With the rise of the internet, television, radios, and any other form of media, commercials have become more and more incorporated into our lives to the extent that some of us think nothing of them anymore. Some commercials push new ideas and break stereotypes and fixed roles in our society, and others enforce them. Some people don’t even notice them. One particular commercial is Cascade’s Platinum Dishwashing Pods. This commercial does an arguably excellent job of hiding the gender role in plain sight, but it’s there. It enforces the gender roles of women, the “old maid” stereotype, and the outdated values of women and their domesticity. This commercial features a woman who is doing the dishes with her son helping out, but she’s disappointed with the results when she finds the dishes dirty. She then stacks the dirty ones on her son’s arms in a humorous sequence. This enforces the “old maid” stereotype that implied that it’s a woman’s job to wash the dishes and it’s up to a woman and only a woman to do it right.

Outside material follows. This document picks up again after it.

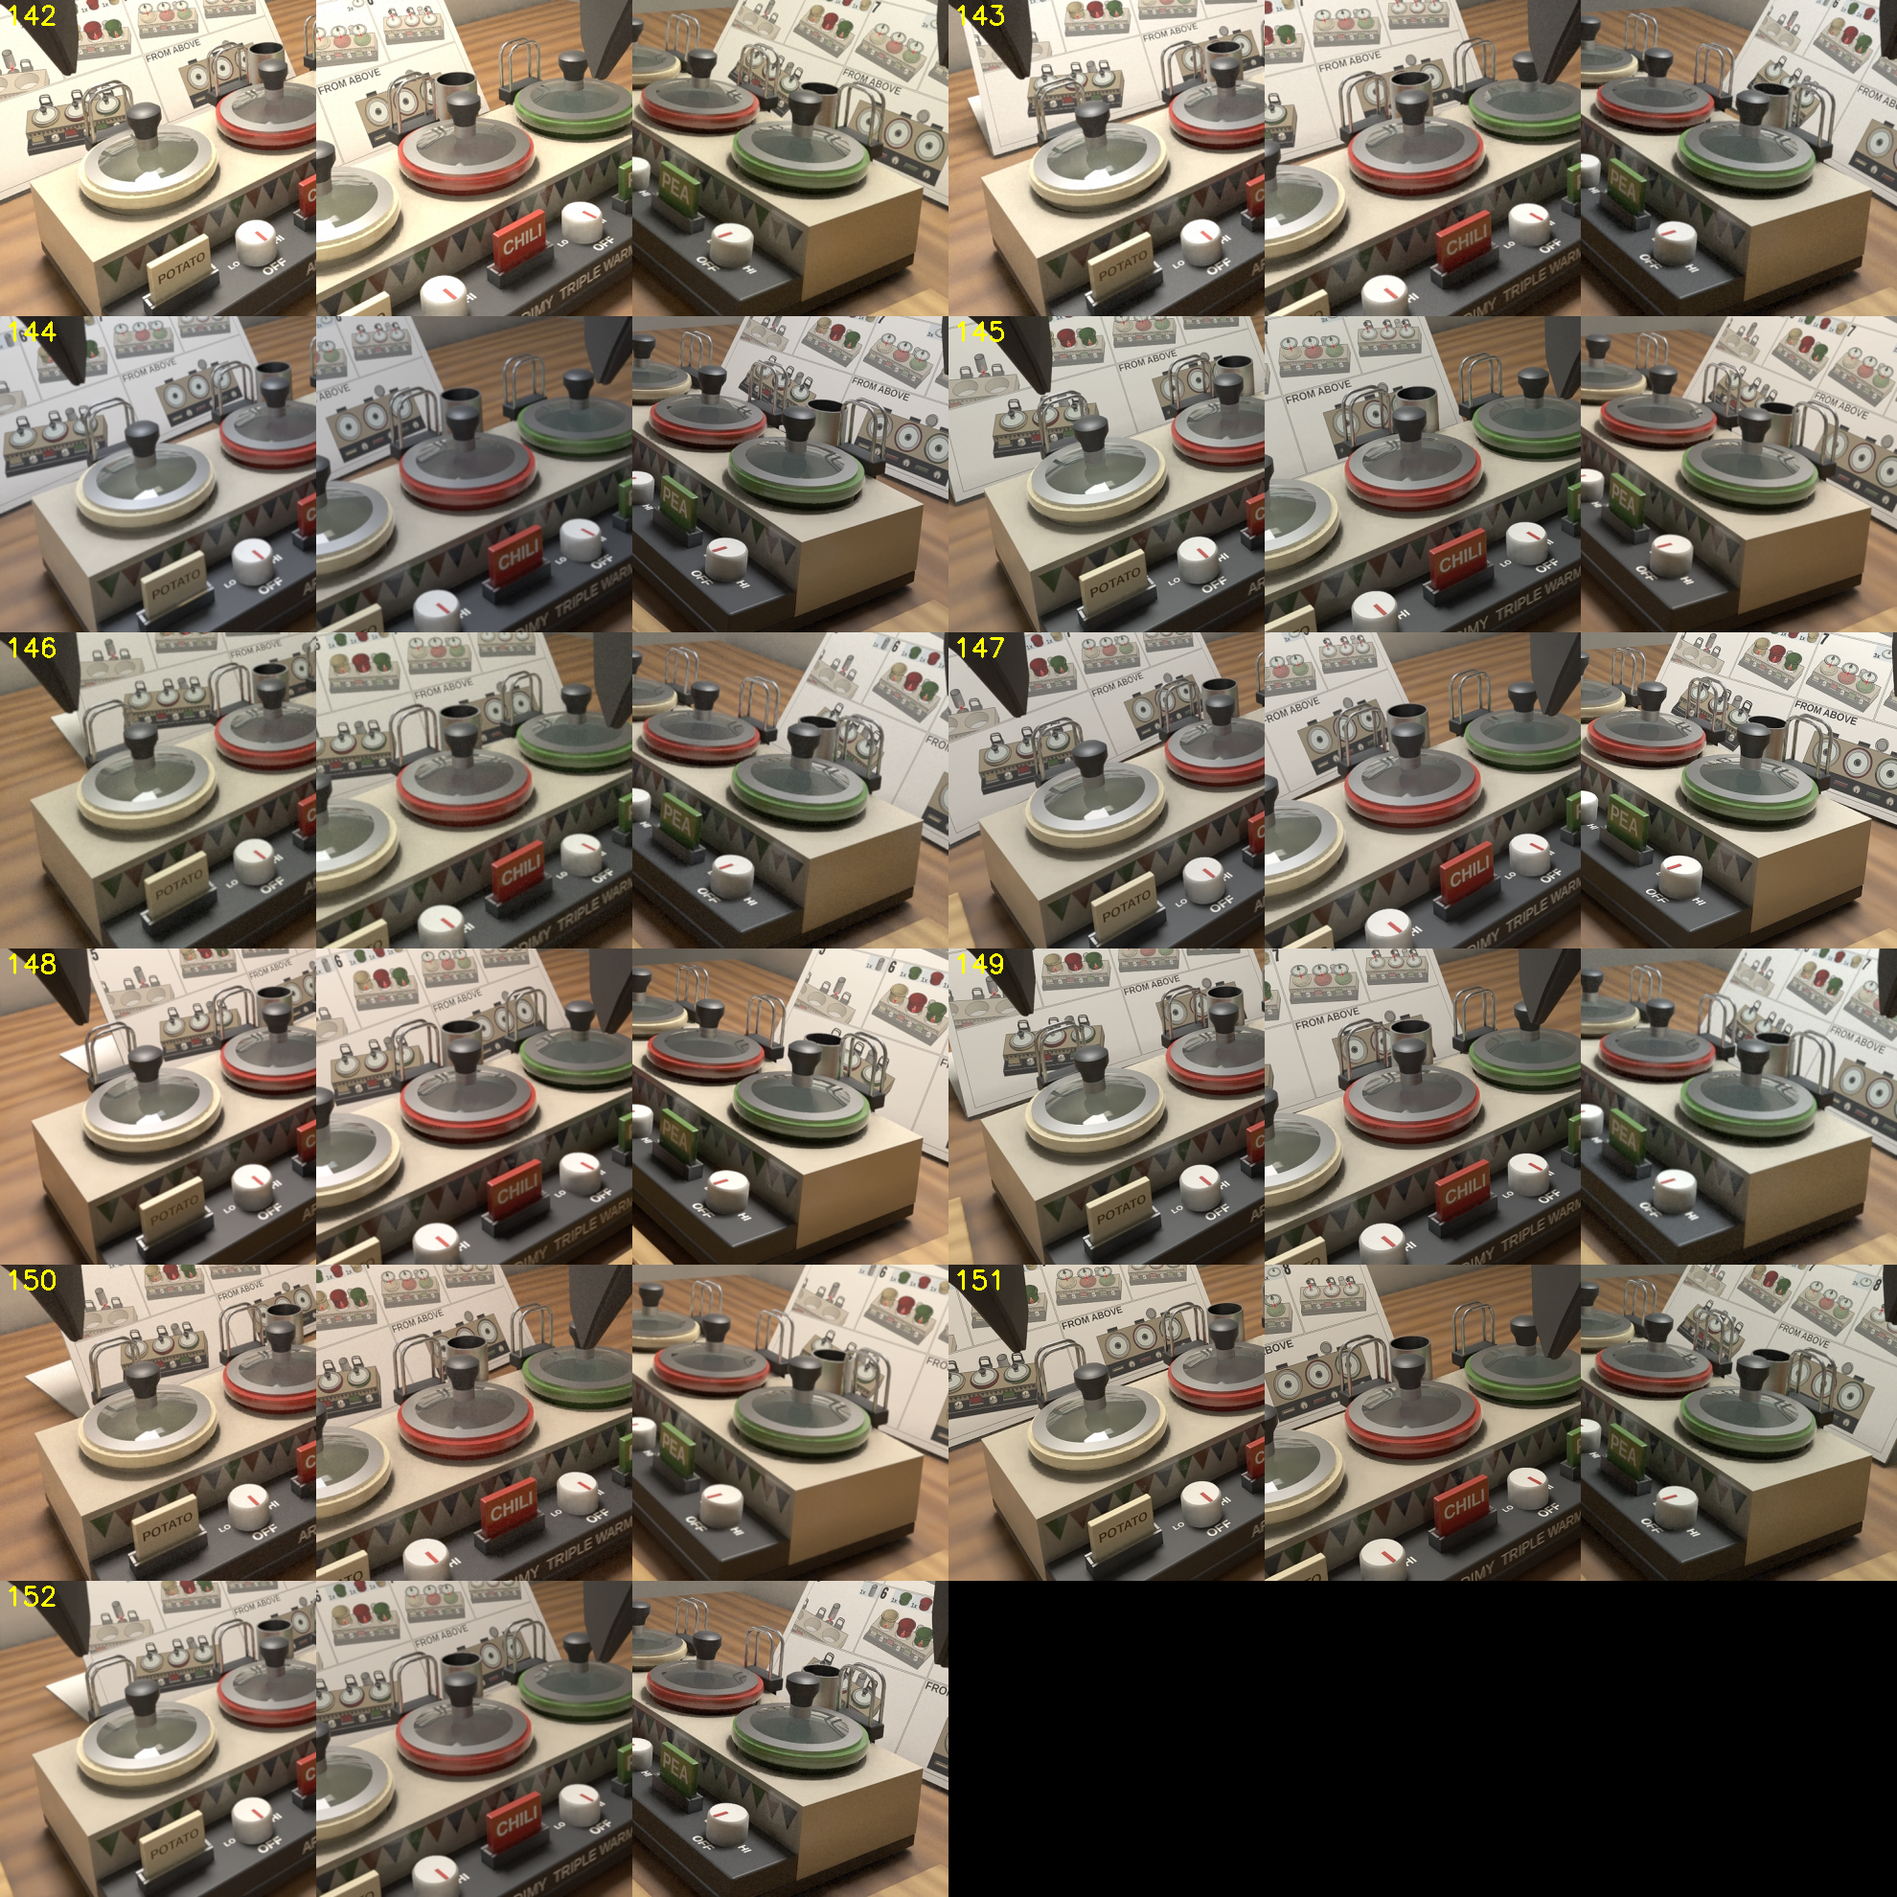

This ad enforces the old stereotype that a woman’s place is to be cleaning the house, a stereotype common in the mid 1900’s. When she finds the dishes dirty, she stacks them up in the son’s arms while saying “No, no, no, nope”. The way that the woman shuns her son for not doing it right, implies the “never send a man to do a woman’s job stereotype”, which enforces the gender roles even more.
Along with this sequence of events, the commercial has a voice over as well. In the beginning, the voice over says “baked on alfredo?”, which is showing that this is what they had for dinner and why the dishes are dirty, but it also implies that the woman was the one that cooked the dinner, another gender role of the domesticity of women.
The commercial ends with the woman smiling at the clean dishes as a result of the commercial’s product (the detergent pods). Yet again, enforcing the old maid stereotype, she remarks “Nice!” when she sees the clean dish, pushing the idea of “a job well done”.
In the end, this commercial although less than thirty seconds long, is full of these stereotypes, gender roles, and old values. In particular, the “old maid”, the domestic woman, and the gender roles of the woman being in charge of cleaning the house.